Ванины ладони медленно двинулись вверх по шерсти одежды к ее плечам. Коснулись шеи, выступавшей из воротника, лица, висков. Нежно, едва дотрагиваясь, будто бы боялся ее спугнуть. А потом, зажмурившись, он ответил:
- Ты пальто не сняла, Плюшка.
- А? Да… - задумчиво протянула она. И вдруг порывисто развернулась в его руках и глухо проговорила, уткнувшись лицом в его грудь: - Почему ты так долго не шел?
- Просто это ты шла. Я давно с тобой.
- Ванька! – выдохнула Полина с судорожным всхлипом, подняла голову и в то же мгновение прижалась к его губам своими – горячими и жадными.
Глава 25
Застывшее за окном темное небо мутным полотном нависало над городом, осыпая его белоснежными пепелинками будто выгоревших дотла звезд. Но даже когда ты на одиннадцать этажей ближе к облакам, все равно никогда не узнаешь, правда ли там пылало.
Сказки бывают и грустными. В этой – замерзшая речка и деревья под пышными снежными шапками, пустынные ввечеру улицы, на которых оранжевыми лампочками подмигивают космосу снегоуборочные машины, глаза домов, погасшие и горящие, – всё отпечатывается морозным узором на стекле, сложным и бесконечно прекрасным. На него можно смотреть до тех самых пор, пока не отогреешь дыханием. Или, и правда, как в сказке, – раскалить на печи медную монету, приложить к ледяной поверхности и дождаться, когда оттает чудесное круглое отверстие.
Свет торшера внутри, где тепло и уютно, достаточно ярок, чтобы осветить удивительную елку, собранную из деревянных дощечек, похожих на указатели. Из заброшенного в угол черного рюкзака на нее перекочевали большущие шары из золотистой проволоки. И на еловых «лапах», как на полках, расставлены были ароматические свечки с запахом ванили.
Одна из веток выглядела как настоящий указатель. Только вместо города назначения и количества километров было написано черным маркером «Мне до тебя». А далее следовала размашистая приписка, безжалостно сделанная посредством красной губной помады и слишком сильного, чтобы удержаться, порыва: «– близко». Больше ничего.
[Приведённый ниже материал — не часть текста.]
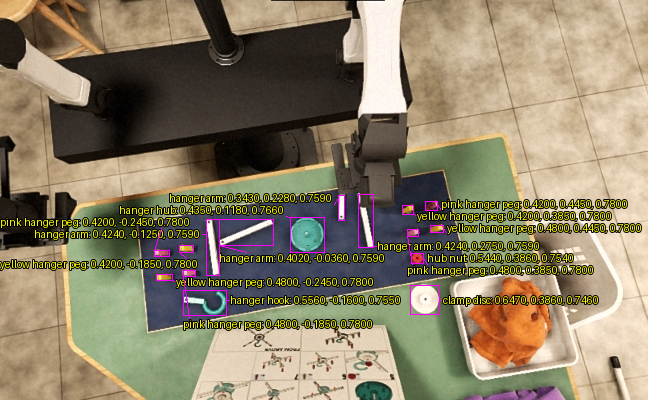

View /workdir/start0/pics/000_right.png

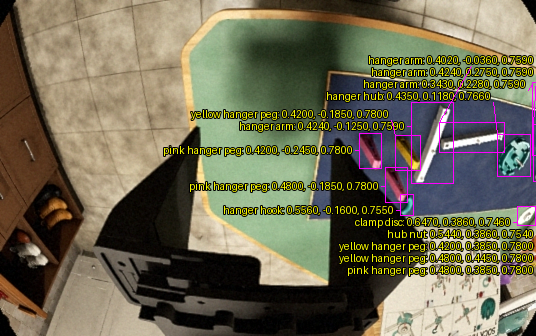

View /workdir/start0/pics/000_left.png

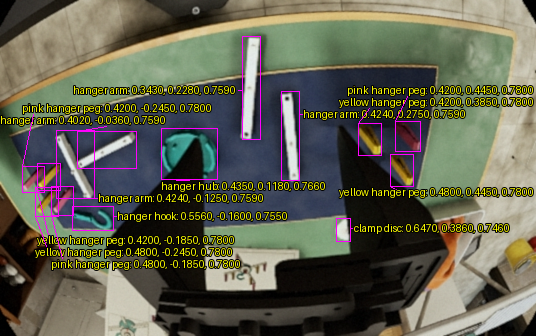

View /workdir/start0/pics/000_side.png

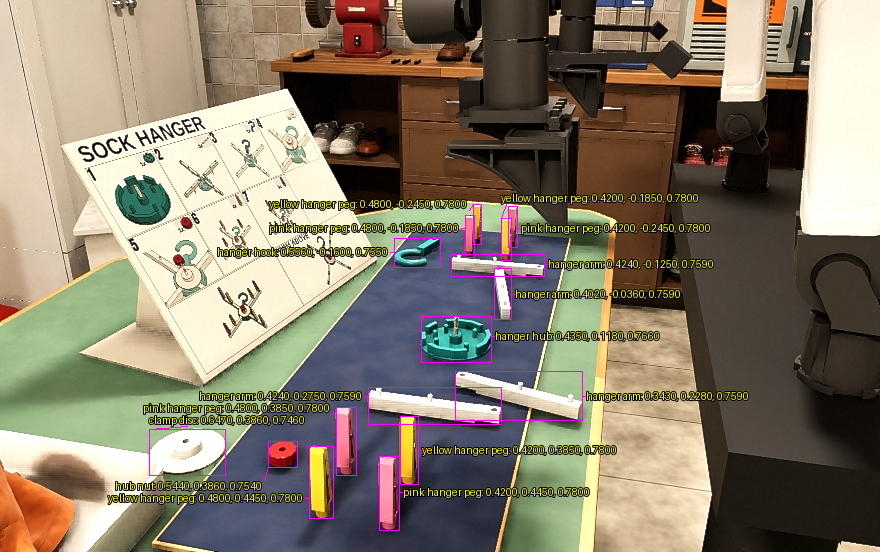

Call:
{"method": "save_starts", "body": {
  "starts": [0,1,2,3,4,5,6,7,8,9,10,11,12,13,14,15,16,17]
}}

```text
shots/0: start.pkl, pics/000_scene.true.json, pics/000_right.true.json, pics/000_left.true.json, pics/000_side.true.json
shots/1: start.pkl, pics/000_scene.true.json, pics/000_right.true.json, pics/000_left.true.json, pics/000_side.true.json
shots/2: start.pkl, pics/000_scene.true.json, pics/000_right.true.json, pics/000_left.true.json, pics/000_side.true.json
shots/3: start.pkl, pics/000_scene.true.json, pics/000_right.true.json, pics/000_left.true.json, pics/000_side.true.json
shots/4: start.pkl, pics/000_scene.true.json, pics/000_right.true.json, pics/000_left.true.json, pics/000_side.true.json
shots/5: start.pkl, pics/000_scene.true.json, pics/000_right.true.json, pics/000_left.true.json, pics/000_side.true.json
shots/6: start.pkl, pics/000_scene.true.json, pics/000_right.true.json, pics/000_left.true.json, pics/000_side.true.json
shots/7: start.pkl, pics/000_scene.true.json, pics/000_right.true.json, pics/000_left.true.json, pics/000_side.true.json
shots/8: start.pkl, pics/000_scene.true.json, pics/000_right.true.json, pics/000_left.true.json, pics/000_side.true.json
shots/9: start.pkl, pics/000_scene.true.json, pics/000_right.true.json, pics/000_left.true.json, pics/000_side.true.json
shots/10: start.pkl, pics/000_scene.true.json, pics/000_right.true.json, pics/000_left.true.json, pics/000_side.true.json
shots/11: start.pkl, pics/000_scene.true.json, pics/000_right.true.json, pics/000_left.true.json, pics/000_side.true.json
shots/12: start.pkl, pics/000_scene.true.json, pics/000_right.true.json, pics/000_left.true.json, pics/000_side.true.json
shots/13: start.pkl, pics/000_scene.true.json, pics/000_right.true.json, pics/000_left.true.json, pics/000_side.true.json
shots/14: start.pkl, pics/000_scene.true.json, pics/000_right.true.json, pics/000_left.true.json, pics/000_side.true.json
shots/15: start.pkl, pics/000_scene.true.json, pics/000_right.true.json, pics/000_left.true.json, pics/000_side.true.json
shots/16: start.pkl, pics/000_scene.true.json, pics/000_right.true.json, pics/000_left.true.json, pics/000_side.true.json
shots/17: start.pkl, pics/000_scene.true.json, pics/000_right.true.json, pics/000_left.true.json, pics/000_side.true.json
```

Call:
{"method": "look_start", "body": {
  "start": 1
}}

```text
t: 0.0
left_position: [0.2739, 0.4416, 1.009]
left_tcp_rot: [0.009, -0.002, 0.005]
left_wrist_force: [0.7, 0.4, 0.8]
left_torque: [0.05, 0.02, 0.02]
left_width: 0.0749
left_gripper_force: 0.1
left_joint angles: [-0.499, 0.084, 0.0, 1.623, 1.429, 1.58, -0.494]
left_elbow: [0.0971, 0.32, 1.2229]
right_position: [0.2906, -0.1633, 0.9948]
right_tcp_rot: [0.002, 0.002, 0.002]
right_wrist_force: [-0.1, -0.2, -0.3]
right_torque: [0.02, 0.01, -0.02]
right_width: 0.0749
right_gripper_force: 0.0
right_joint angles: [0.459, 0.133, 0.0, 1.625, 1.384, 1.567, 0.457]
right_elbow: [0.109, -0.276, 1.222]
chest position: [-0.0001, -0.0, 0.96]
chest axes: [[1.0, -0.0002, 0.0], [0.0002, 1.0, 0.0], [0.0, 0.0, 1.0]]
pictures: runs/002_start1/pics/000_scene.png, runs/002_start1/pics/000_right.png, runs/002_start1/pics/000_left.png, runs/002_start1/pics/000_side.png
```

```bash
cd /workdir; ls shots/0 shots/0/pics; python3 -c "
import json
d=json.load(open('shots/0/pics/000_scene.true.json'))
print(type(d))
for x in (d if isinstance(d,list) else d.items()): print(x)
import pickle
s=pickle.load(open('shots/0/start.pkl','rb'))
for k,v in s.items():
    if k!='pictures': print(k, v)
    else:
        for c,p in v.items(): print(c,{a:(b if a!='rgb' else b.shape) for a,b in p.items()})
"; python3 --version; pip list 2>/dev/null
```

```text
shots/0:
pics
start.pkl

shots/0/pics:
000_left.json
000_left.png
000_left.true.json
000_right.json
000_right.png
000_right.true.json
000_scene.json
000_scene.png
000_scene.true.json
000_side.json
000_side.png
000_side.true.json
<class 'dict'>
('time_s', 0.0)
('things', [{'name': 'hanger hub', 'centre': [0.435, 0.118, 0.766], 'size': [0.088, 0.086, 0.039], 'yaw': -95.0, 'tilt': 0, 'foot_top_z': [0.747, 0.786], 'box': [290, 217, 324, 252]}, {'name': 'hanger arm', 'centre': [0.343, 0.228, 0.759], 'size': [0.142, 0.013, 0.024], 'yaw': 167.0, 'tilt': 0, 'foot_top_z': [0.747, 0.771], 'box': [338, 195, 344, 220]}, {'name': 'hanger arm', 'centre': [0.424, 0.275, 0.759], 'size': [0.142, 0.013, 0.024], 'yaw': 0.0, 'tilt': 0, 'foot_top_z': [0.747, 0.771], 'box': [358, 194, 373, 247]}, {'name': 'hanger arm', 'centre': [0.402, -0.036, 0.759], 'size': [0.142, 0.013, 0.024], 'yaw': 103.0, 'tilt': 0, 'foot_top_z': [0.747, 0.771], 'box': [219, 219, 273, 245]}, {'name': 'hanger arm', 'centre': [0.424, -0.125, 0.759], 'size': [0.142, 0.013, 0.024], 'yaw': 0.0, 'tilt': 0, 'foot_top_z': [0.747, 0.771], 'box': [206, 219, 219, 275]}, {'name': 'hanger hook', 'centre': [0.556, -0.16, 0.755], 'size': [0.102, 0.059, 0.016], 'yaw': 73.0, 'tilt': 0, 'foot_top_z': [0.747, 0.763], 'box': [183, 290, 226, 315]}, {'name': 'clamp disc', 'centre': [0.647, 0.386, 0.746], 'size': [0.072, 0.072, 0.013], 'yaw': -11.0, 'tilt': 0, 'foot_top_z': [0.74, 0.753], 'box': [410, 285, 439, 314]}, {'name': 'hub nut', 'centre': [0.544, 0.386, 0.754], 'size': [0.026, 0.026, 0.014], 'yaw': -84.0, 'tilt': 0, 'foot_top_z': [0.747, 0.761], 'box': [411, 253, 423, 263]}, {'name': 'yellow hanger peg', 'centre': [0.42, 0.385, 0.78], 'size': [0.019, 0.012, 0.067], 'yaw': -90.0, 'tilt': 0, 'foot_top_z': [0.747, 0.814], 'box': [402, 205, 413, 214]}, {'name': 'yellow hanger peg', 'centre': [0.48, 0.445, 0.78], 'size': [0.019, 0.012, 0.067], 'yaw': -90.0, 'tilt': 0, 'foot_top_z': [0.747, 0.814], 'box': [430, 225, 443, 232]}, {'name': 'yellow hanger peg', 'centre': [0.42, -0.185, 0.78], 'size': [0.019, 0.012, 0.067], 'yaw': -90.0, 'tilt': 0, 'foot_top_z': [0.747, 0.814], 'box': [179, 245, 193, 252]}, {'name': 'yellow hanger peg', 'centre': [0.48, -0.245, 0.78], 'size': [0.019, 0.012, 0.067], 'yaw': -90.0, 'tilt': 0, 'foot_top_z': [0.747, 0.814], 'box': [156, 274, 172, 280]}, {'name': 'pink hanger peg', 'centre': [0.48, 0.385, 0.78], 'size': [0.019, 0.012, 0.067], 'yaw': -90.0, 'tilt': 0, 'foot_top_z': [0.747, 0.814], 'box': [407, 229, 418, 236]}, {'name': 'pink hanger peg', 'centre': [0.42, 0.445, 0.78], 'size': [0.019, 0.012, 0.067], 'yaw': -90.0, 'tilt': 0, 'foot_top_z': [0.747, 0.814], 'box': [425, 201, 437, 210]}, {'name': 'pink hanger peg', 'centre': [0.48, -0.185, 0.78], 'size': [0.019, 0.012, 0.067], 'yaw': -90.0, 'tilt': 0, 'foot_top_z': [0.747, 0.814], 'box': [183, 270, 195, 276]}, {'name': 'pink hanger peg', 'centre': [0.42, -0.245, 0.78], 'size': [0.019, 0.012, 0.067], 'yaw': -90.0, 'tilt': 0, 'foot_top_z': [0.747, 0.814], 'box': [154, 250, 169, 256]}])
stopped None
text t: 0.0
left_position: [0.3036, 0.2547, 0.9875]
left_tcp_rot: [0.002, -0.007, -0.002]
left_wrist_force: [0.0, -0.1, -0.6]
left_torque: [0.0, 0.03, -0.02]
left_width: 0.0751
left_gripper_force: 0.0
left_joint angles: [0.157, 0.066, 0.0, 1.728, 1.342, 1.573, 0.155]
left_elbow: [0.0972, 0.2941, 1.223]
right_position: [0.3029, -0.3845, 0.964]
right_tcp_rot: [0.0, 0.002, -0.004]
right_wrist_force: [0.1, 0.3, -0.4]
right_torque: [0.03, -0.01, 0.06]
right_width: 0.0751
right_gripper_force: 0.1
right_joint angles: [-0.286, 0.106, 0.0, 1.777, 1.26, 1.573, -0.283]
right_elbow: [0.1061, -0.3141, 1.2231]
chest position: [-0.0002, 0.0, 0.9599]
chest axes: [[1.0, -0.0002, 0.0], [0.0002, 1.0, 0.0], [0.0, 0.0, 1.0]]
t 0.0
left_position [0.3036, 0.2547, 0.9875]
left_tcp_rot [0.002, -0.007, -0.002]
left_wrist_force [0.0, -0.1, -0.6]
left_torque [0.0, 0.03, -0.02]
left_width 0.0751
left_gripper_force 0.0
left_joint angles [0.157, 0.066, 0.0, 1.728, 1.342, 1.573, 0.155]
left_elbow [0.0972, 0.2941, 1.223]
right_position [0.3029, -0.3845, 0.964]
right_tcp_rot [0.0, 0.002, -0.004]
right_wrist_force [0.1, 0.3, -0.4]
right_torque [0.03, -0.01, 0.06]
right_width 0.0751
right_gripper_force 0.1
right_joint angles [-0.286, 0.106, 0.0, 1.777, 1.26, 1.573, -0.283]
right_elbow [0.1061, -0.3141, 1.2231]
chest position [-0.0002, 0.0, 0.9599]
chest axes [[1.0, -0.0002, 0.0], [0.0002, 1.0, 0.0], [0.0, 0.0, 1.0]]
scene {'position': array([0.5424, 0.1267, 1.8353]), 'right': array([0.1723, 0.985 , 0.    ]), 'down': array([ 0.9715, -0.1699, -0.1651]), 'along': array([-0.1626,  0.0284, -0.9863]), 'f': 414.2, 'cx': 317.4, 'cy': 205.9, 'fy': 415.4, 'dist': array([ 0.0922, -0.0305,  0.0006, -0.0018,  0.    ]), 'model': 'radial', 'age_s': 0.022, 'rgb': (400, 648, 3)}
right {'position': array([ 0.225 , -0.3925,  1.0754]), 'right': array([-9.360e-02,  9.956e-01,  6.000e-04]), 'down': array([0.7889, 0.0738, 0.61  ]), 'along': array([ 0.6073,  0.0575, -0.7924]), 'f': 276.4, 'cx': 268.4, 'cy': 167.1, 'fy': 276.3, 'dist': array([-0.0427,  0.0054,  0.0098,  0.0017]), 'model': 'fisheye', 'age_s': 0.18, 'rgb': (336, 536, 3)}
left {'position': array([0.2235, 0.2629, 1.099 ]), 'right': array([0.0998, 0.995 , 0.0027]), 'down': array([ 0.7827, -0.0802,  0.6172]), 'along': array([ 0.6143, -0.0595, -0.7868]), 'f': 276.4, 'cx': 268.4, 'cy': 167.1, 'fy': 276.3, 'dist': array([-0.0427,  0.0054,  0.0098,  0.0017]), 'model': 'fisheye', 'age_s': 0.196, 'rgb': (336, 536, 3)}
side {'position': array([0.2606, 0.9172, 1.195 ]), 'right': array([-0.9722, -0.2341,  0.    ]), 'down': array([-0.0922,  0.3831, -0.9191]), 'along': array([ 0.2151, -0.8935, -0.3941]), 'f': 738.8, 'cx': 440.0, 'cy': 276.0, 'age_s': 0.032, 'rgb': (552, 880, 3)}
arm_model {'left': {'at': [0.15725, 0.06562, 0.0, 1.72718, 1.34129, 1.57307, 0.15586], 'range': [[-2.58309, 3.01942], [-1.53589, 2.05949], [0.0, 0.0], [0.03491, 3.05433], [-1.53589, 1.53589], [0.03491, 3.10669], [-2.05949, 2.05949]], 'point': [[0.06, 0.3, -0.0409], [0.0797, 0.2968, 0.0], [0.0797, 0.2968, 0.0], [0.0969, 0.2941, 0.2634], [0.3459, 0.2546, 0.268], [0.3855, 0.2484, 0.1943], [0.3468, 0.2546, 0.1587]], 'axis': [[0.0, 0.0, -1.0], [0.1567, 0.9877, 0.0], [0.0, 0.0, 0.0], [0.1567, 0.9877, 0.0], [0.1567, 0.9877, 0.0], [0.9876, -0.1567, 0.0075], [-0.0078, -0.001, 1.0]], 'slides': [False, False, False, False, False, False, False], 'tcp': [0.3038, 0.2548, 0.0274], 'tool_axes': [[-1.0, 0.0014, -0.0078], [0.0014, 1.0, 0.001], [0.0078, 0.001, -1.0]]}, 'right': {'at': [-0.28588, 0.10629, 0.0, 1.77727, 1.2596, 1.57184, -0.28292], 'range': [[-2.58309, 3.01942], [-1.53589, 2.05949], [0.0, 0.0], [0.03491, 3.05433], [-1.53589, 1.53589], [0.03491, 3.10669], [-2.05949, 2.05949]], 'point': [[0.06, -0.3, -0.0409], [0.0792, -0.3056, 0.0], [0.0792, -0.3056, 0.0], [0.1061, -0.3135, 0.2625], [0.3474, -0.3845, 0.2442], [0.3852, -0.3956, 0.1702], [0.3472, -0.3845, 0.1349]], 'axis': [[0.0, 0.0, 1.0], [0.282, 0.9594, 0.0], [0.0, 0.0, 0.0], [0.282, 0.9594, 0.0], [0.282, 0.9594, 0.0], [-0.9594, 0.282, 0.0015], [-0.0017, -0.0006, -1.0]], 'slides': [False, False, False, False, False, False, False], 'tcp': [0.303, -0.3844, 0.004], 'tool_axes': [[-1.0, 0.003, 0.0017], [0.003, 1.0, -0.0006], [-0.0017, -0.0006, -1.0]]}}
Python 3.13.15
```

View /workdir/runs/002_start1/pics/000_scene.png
Странным образом этот самый указатель был направлен в сторону измятой, толком не разостланной постели, превратившейся в ворох простыней, подушек и одеял. Яркости лампочки в торшере не хватало, чтобы достигнуть и этого угла комнаты, потому там свет был тусклым и рассеянным. Но для двоих занявших позиции друг напротив друга обнаженных Кая и Снежной королевы освещение давно уже не играло роли.
Они узнавали один второго иначе. Проводя ладонями по коже. Касаясь кончиками пальцев шрамов и родинок. Находя новое, чего не было раньше, и втайне радуясь тому, что осталось прежним. Зрение при этом не играло главенствующей роли. Зрение – лишь часть познания.
- Что ты любишь? – спросила она шепотом в страхе спугнуть счастье, и ее рука дотянулась до его губ. Те вздрогнули, раскрылись. И он медленно произнес:
- Тебя. О чем ты мечтаешь больше всего?
- Мне проще сказать, чего я боюсь.
- Я знаю, чего ты боишься. Я хочу знать, о чем ты мечтаешь.
- И где ты потерял корону?
- Однажды самая лучшая девушка на свете влепила мне оплеуху и велела не приближаться.
- Лучше само?й, чем ты опять уйдешь.
- Я не уйду.
- Я знаю.
- Так о чем ты мечтаешь больше всего? Плюш?
Она медлила. Опустила глаза. Восхитительная мерцающая шелком нагота ее тела в его ладонях наполнялась жизнью. До предела и до конца. И это ее смущение делало белое розоватым.